A mostrar mensagens de agosto, 2017

Sonhos Lindos

Sonhos lindos São esperanças Que descansam Em núvens De dias solarengos. Se sou sol, As núvens sonhos, Tu és o meu céu De adormecer tranquilo. Puxamos um lençol De chuva de estrelas E fazemos Desnudados O que a natureza tenha querido. Sonhar. Sonhar de olhos abertos E viajar Anos-luz Para não voltar E a tempo virmos. Prazer e imaginação. Fogo E combustão. Colchão de ardores E prazer De não findar. Fino sabor de te Sonhar E de me moveres em Galáxias. São as tuas memória Que me são tão gratas. Esperanças Dependuradas.

Branco alva Acontece

Assim como te deitas No leito alva Transapareces a brancura De uma foto a preto e branco. Alongas-te nua E eu por enquanto Oiço dos silêncios em que Despertas "Sou tua!" Que loucura Que luz que se trespassa Dessas persianas Para te tocarem Ao de leve. É luz tua Que se nos oferece. Que acaricia a mão tua Como se fora uma prece. Um lascivo bamboleado Que por agora acontece. Mulher. Feminina. Ser que me desperta E o nervo adormece. Branca é a calma Do amor que prevalece.

Simultâneos

E é nesta calma Que o ser se desarma Ao ímpeto de ti.
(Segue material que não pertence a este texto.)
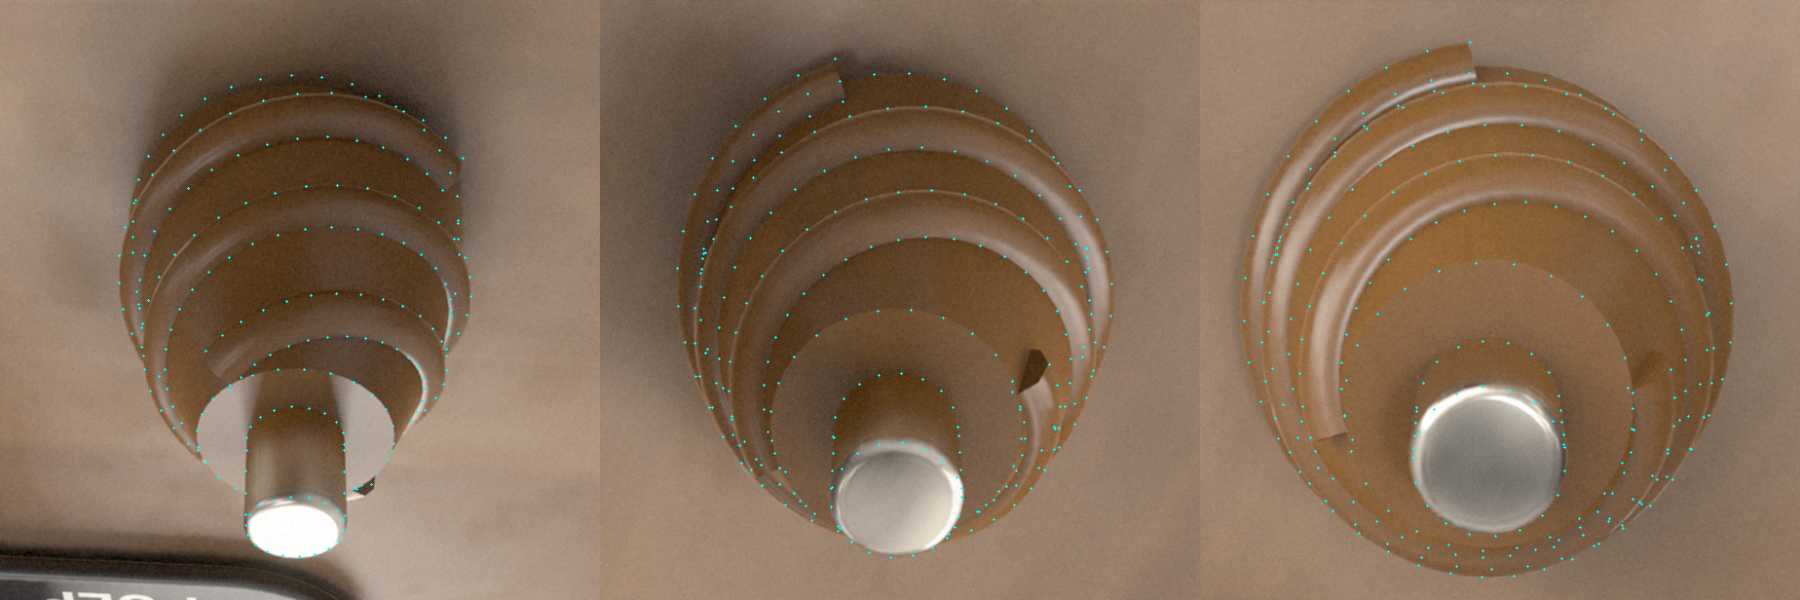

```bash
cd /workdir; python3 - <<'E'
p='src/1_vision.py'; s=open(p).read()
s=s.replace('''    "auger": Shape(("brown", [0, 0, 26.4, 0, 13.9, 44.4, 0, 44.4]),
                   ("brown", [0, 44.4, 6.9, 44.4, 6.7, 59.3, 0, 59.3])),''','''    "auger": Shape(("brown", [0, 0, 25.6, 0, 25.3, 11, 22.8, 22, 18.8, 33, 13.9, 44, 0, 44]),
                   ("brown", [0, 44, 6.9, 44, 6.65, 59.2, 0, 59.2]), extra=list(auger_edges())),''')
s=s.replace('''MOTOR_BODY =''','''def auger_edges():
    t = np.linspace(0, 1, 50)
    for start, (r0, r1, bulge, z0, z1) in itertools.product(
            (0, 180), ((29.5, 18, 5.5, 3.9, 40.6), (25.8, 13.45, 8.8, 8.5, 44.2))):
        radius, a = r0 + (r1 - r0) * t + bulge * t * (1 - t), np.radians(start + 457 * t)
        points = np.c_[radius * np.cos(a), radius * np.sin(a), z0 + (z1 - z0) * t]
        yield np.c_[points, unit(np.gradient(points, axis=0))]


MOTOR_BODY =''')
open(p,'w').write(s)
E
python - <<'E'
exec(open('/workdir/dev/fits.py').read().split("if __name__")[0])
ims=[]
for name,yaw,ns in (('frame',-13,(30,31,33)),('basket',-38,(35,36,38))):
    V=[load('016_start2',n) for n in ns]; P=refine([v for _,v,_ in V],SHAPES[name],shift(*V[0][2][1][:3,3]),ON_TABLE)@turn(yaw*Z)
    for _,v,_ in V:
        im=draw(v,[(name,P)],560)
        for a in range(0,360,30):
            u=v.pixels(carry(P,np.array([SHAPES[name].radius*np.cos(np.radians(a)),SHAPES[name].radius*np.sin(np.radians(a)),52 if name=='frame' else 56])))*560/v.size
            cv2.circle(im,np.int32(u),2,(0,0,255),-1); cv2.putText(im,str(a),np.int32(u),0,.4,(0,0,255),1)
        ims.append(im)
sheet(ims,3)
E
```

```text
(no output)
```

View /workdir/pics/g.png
Chegámos ao mesmo Tempo. Simultâneos Fomos mais do que um orgasmo Um encontro de seres Num. Num caminho que por agora Se apresente comum. Leve E a brisa e a respiração De cada um de nós. Do suspiro de cada um de nós. Chegámos há pouco E ao mesmo tempo. Partamos Com ar Para as curvas dos dias E do peito que já Aloja Amor.

Este azul imenso

Desfolhava folhas De óleos que pintara Em tempos De solidão E de cólera. Representação que nos Acalma a arte. Um certo tipo De fé, De religião. Desfolho o passado Para não esquecer O caminho. A arte de me perder E reencontrar. Tomo o caminho escarpado Ao céu. Ao cume da montanha Onde nos sopra a brisa. Não és segredo És tesouro de se agradecer Ao azul imenso. Arte de te encontrar em mim. Pintei quadros Em papelinhos guia. Pintei óleos de lágrimas E de esperança Até este dia. Não me esquecerei Do tempo mesmo que ele Agora pareça não existir. Não me esquecerei Das lágrimas que me fizeram Pintar futuros. São sorrisos Que se acautelam de céu E no tempo Esse que há-de vir. Sonhei quadros pintados Em óleo de carpir. Carpi até aqui Este azul imenso De ti!

Rugas na Expressão

Deixei cair a roupa. Ela ganhou uns jeitos Da tua pele. Acomodou-se. Depois desarrumou-se E engelhou-se Para fazer jus Às tuas rugas de expressão. Às minha rugas Do coração. A tua pele espalhada Em mim Cobrindo a vergonha De não estarmos Completamente Desnudados... Ainda. Falta um beijo lânguido. Aquele que falta Sempre em seguida. Quero-te despida Com as rugas do teu Coração. Quero sorrir e ficar marcado. Espalhado Na tua nudez. Espelhado Nos teus "porquês". Espantado mais uma vez. São rugas de expressão Amor. É isso que vês. Deixei cair a roupa E a vergonha toda A teus pés. Amor, são rugas na expressão Como vês!